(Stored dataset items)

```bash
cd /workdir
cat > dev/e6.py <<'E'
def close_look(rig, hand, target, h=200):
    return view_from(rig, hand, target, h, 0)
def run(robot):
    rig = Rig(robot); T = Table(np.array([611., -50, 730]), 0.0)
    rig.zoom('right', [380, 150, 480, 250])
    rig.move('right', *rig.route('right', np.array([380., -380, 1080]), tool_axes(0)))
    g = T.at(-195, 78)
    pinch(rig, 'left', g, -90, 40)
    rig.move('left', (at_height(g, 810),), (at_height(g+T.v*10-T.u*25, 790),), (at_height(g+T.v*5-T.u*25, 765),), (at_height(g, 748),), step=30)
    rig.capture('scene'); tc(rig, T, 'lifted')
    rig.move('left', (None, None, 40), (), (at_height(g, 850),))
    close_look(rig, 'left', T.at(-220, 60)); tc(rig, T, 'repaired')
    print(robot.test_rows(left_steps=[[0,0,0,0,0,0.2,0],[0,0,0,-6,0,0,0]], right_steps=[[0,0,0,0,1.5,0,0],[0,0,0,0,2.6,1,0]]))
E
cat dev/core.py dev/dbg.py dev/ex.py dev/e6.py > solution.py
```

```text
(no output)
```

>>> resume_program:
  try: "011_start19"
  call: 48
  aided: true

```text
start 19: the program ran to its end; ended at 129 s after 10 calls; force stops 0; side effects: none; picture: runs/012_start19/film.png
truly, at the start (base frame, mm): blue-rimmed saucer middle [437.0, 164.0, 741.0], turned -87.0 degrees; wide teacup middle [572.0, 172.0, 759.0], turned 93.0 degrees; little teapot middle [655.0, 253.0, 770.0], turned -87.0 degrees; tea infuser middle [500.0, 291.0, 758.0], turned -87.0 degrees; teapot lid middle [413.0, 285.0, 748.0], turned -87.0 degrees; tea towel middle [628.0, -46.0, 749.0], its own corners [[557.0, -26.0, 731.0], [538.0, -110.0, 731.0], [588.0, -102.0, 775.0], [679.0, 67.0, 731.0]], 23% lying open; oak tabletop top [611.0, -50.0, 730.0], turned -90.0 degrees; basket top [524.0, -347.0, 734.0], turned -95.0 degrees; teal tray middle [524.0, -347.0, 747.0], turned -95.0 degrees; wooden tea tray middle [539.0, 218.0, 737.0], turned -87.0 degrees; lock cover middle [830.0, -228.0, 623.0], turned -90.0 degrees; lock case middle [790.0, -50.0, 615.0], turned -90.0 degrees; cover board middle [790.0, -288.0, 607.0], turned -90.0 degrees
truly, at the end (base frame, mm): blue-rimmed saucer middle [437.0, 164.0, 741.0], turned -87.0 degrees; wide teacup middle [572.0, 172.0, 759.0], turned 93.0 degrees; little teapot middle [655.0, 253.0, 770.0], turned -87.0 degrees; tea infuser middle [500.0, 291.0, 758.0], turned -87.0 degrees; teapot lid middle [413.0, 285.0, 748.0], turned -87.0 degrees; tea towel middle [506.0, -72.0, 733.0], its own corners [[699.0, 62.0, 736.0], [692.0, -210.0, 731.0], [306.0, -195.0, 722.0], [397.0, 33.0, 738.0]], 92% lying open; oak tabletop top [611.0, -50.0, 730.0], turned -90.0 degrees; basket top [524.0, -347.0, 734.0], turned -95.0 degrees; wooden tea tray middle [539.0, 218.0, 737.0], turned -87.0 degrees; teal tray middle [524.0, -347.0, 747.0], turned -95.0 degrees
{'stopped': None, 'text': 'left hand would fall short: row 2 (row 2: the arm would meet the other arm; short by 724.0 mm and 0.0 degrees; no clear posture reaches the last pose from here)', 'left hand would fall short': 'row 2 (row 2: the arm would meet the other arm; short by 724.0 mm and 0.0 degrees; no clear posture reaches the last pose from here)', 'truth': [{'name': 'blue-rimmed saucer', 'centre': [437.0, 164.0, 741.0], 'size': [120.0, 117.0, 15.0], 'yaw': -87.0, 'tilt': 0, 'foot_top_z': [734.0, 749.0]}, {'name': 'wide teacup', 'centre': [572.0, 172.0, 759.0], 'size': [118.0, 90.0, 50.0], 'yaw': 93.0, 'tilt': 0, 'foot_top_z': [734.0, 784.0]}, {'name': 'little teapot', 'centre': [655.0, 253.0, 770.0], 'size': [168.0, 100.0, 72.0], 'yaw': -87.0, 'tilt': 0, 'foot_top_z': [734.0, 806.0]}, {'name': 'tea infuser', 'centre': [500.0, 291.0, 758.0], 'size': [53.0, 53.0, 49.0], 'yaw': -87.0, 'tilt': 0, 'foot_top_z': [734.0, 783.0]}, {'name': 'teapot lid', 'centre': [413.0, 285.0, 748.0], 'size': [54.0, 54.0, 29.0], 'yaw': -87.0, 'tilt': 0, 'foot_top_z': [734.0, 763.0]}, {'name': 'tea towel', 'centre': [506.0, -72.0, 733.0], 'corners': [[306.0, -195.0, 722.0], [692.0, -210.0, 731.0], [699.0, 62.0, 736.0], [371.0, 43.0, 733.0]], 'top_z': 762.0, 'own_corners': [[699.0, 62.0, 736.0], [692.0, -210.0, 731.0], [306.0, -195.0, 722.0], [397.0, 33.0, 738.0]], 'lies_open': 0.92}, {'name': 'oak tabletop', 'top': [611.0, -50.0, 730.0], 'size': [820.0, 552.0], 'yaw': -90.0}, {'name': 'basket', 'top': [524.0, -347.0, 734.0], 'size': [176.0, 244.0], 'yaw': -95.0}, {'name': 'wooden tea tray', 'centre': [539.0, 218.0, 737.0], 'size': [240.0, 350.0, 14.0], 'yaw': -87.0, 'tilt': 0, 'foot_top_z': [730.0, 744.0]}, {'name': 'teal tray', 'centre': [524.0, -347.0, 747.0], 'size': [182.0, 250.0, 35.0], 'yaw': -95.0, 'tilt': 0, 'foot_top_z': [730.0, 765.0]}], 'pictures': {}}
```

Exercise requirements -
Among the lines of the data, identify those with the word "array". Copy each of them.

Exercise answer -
    rig = Rig(robot); T = Table(np.array([611., -50, 730]), 0.0)
    rig.move('right', *rig.route('right', np.array([380., -380, 1080]), tool_axes(0)))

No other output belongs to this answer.